Im Rahmen dieser Vergabekriterien seien „Begleitumstände“ wie etwa Art und Höhe des Vorteils, Auswahl der Begünstigten und die besondere Geeignetheit für den jeweiligen betrieblichen Anlass ins Verhältnis zu dem eigenen Interesse des Arbeitnehmers an dem Vorteil zu setzen.

Praxishinweise

Im Grundsatz hält die Finanzverwaltung an der Nichtbesteuerung von an Arbeitnehmer überlassenen Parkplätzen – in der Sache aus Billigkeitsgründen – selbst in Fällen fest, in denen eine Privilegierung von bestimmten (leitenden) Angestellten durch stets frei verfügbare betrieblich angemietete Parkplätze im Raum stand.

Es ist jedoch nicht auszuschließen, dass sich ein lokales Finanzamt im Einzelfall nicht (mehr) an die Verfügung gebunden sieht.
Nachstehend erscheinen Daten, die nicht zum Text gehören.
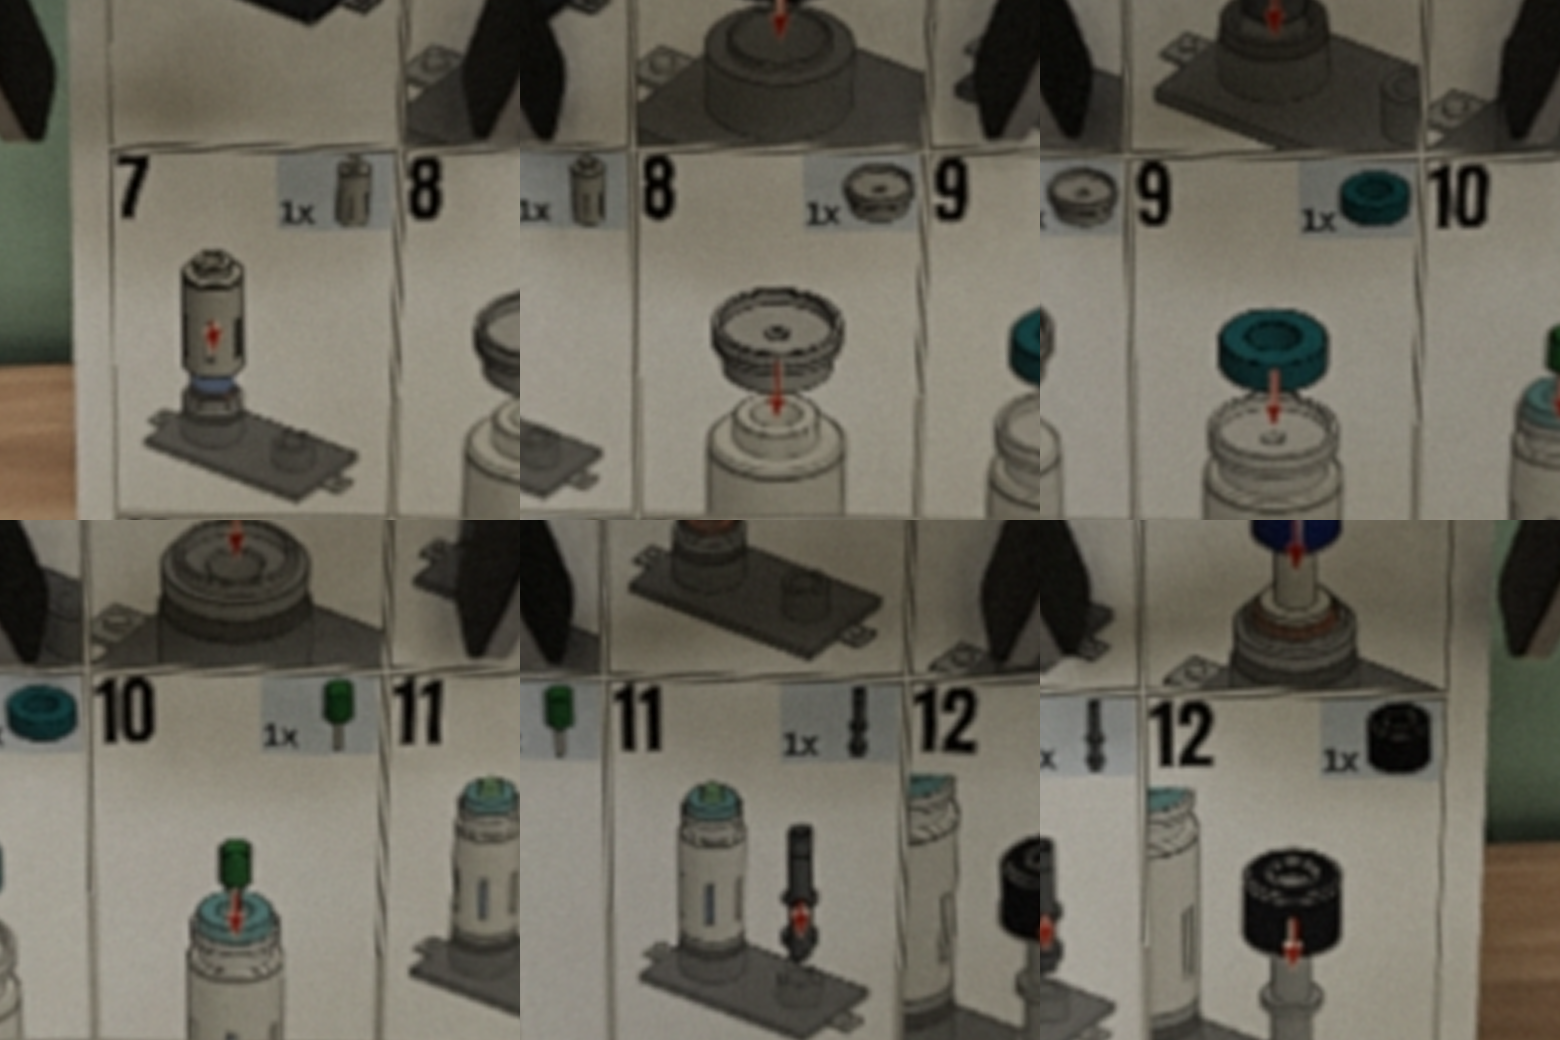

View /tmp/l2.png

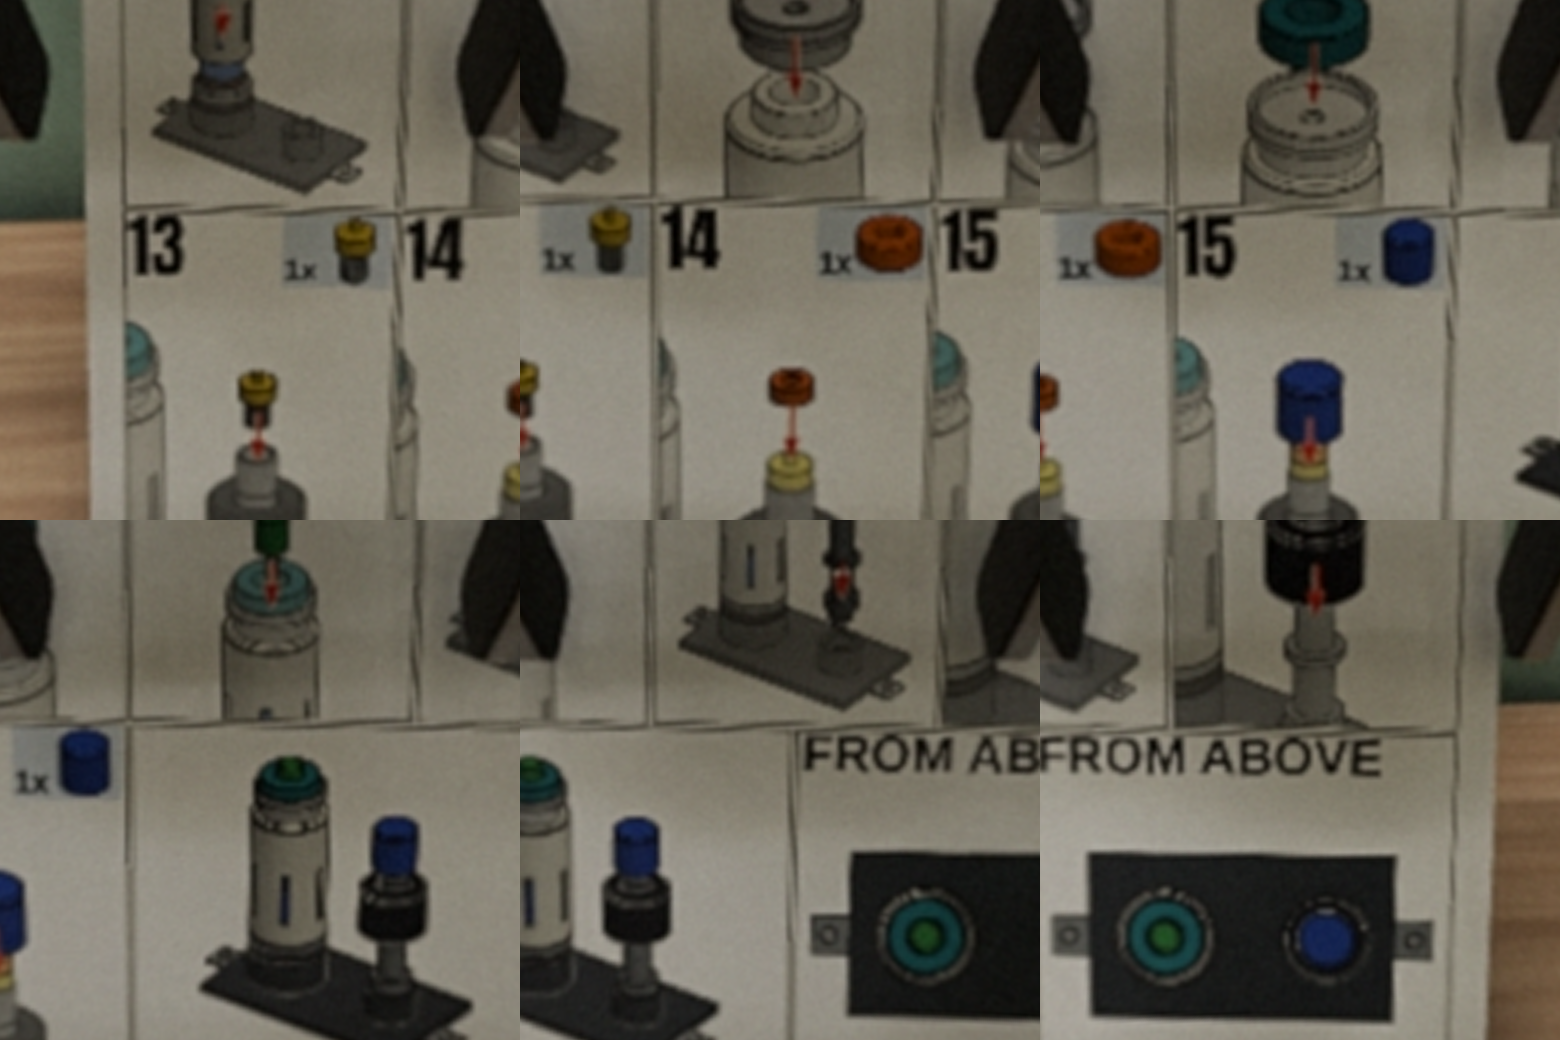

Ob dann ein Finanzgericht unter Verweis auf ständige Verwaltungspraxis Rechts- und Vertrauensschutz gewährt, ist völlig unklar, wie die Vergangenheit gezeigt hat. Auch in anderen Zusammenhängen hat die untere und obere Finanzrechtsprechung durch die Finanzverwaltung erlassene Billigkeitsregelungen einkassiert.

Zu beachten ist ferner die parallele Thematik bei der Umsatzsteuer. Die unentgeltliche Parkplatzüberlassung an Angestellte auch zu deren privater Nutzung ist derzeit (nur) auf Basis einer Aussage in den Umsatzsteuerrichtlinien nicht als nach § 3 Abs. 9a.